Solution of Radial Function (Hydrogen Atom)

Derive $\Big[\frac{d^{2}}{d\rho^{2}} - 2\lambda_{k,l} \frac{d}{d\rho} + \Big(\frac{2}{\rho} - \frac{l(l+1)}{\rho^{2}}\Big)\Big]Y_{k,l}(\rho)=0$ .

Solution:

To solve the equation derived from problem (1), we look at the asymptotic behavior. First, let us assume a series of solution. But we must take into account as our $\rho\rightarrow\infty$ .

A solution of the form:

$U_{k,l}\sim e^{\lambda_{k,l}\rho}$ and $e^{-\lambda_{k,l}\rho}$

But $e^{\lambda_{k,l}\rho}$ can be discarded since if $\rho\rightarrow\infty$ , it blows up.

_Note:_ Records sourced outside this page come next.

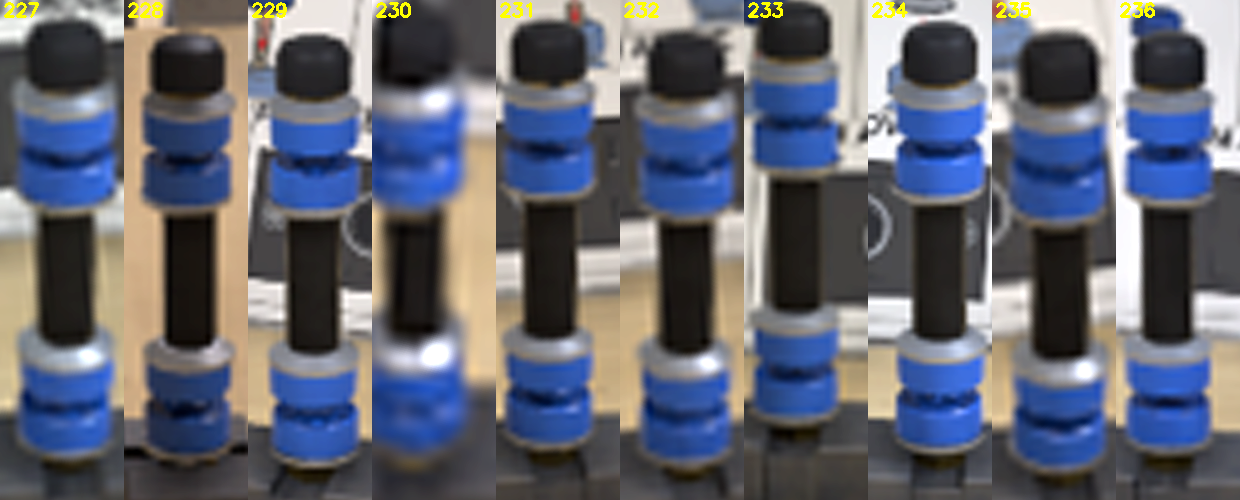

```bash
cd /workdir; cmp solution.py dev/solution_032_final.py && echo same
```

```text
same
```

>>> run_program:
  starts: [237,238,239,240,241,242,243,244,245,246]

Then, in general, the solution for the equation at any distance is:

$U_{k,l}\sim e^-\rho{\lambda_{k,l}}Y_{k,l}(\rho)$ .

Substituting gives

$\frac{d^{2}}{d\rho^{2}}\Big(e^-\rho{\lambda_{k,l}}Y_{k,l}(\rho)\Big) + \Big(\frac{2}{\rho}-\frac{l(l+1)}{\rho^{2}}\Big)e^-\rho{\lambda_{k,l}}Y_{k,l}(\rho) - \lambda_{k,l}^{2}e^-\rho{\lambda_{k,l}}Y_{k,l}(\rho) = 0$ .

Taking the first term:

$\frac{d^{2}}{d\rho^{2}}\Big(e^-\rho{\lambda_{k,l}}Y_{k,l}(\rho)\Big) = \lambda_{k,l}e^-\rho{\lambda_{k,l}}Y_{k,l}(\rho)+e^-\rho{\lambda_{k,l}}\frac{d}{d\rho}\big[Y_{k,l}(\rho)\big]$

$\frac{d^{2}}{d\rho^{2}}\Big(e^-\rho{\lambda_{k,l}}Y_{k,l}(\rho)\Big) = \lambda_{k,l}e^-\rho{\lambda_{k,l}}Y_{k,l}(\rho) - 2\lambda_{k,l}e^-\rho{\lambda_{k,l}}\frac{dY_{k,l}(\rho)}{d\rho} + e^-\rho{\lambda_{k,l}}\frac{d^{2}Y_{k,l}(\rho)}{d\rho^{2}}$ .

Therefore,

$\Big[\frac{d^{2}}{d\rho^{2}} - 2\lambda_{k,l}\frac{d}{d\rho} + \Big(\frac{2}{\rho}-\frac{l(l+1)}{\rho^{2}}\Big)\Big] Y_{k,l}(\rho)=0$ .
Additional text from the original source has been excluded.